Geography
- Location: Osea Island, Essex, England

History
- Founded: 2005–2010

= The Causeway Retreat =

The Causeway Retreat was an addiction treatment centre located on Osea Island near Essex, England, which operated from 2005 to 2010.

==History==
In 1903, Frederick Nicholas Charrington, who had disinherited himself from his family's brewing business and become a prominent temperance campaigner in London's East End, purchased an island off the coast of Maldon, Essex called Osea Island. During Mr. Charrington's time, the island provided free treatment to those individuals suffering from the ill effects of alcohol and opiate addiction. In return for treatment, clients would remain on the island and work the land. The island was eventually requisitioned by the Admiralty and subsequently turned into a top secret torpedo manufacturing base for both World Wars.

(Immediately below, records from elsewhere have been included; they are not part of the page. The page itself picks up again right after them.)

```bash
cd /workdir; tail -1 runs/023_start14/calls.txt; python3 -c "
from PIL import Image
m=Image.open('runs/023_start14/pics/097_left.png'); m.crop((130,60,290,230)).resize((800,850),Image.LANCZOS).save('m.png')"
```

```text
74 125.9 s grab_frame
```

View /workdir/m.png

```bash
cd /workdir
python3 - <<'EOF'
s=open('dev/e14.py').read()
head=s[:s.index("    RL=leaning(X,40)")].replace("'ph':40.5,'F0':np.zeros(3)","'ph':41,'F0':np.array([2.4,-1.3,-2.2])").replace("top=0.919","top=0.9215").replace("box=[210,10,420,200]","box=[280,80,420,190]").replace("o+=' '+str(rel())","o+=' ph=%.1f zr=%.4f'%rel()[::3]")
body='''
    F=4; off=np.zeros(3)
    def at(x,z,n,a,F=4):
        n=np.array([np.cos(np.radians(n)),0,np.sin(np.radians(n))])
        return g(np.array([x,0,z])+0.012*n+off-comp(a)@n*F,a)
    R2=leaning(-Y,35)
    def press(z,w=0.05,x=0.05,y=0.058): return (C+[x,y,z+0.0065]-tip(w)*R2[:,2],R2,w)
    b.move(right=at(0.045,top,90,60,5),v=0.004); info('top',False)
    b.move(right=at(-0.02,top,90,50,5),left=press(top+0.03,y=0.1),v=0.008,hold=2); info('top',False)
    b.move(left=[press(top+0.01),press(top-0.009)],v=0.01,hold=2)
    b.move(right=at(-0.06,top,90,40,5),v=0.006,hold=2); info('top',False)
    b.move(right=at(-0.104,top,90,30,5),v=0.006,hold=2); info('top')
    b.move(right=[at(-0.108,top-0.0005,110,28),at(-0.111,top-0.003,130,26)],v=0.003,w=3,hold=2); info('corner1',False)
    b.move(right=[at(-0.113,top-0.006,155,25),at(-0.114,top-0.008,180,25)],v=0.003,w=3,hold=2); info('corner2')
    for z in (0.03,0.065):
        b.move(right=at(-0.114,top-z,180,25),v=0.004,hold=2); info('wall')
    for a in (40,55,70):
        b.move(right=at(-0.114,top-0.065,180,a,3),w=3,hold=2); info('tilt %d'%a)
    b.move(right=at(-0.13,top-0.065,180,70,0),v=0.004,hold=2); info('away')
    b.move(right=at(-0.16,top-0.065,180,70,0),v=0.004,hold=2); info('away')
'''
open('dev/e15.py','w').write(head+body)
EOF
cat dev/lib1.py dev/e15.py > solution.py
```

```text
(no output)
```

In 2005, Brendan Quinn, a psychiatric nurse with a diploma in addiction treatment, founded The Causeway Retreat for addiction treatment on Osea island, with business partner Nigel Frieda, a music producer. Although The Causeway Retreat was closed down, the island continues to be used as a non-profit retreat by former servicemen and women suffering from PTSD.

==News reports of licensing and other problems==
In March 2010, The Causeway Retreat was reported to be under investigation by the UK health regulator Care Quality Commission (CQC), which regulates NHS trusts and private clinics. Licensing, staffing, supply of medicines and the role of the charitable arm Changing Lives were listed as areas to be examined.

On 29 April 2010, a further report claimed that the Care Quality Commission had ordered the retreat to close, after it had admitted new patients despite a request not to do so pending the outcome of an investigation into allegations that it was treating patients without a licence under the Care Standards Act. The CQC was reported to have asked the retreat to remove its clients and close its doors within a week. It was also reported that some families whose relatives had been treated at the retreat had launched legal action against it.

The Causeway Retreat was refused registration on 30 September 2010 by the Care Quality Commission, and Brendan Quinn was suspended as a nurse by the Nursing and Midwifery Council on 20 September 2010. On 19 November 2010 Brendan Quinn's Twenty 7 Management, which had run the Causeway Retreat, pleaded guilty at Chelmsford Magistrate's Court, was fined £8,000 plus £30,000 costs, for running an unlicensed hospital. District Judge David Cooper said the firm's standards "would really shame a third world country".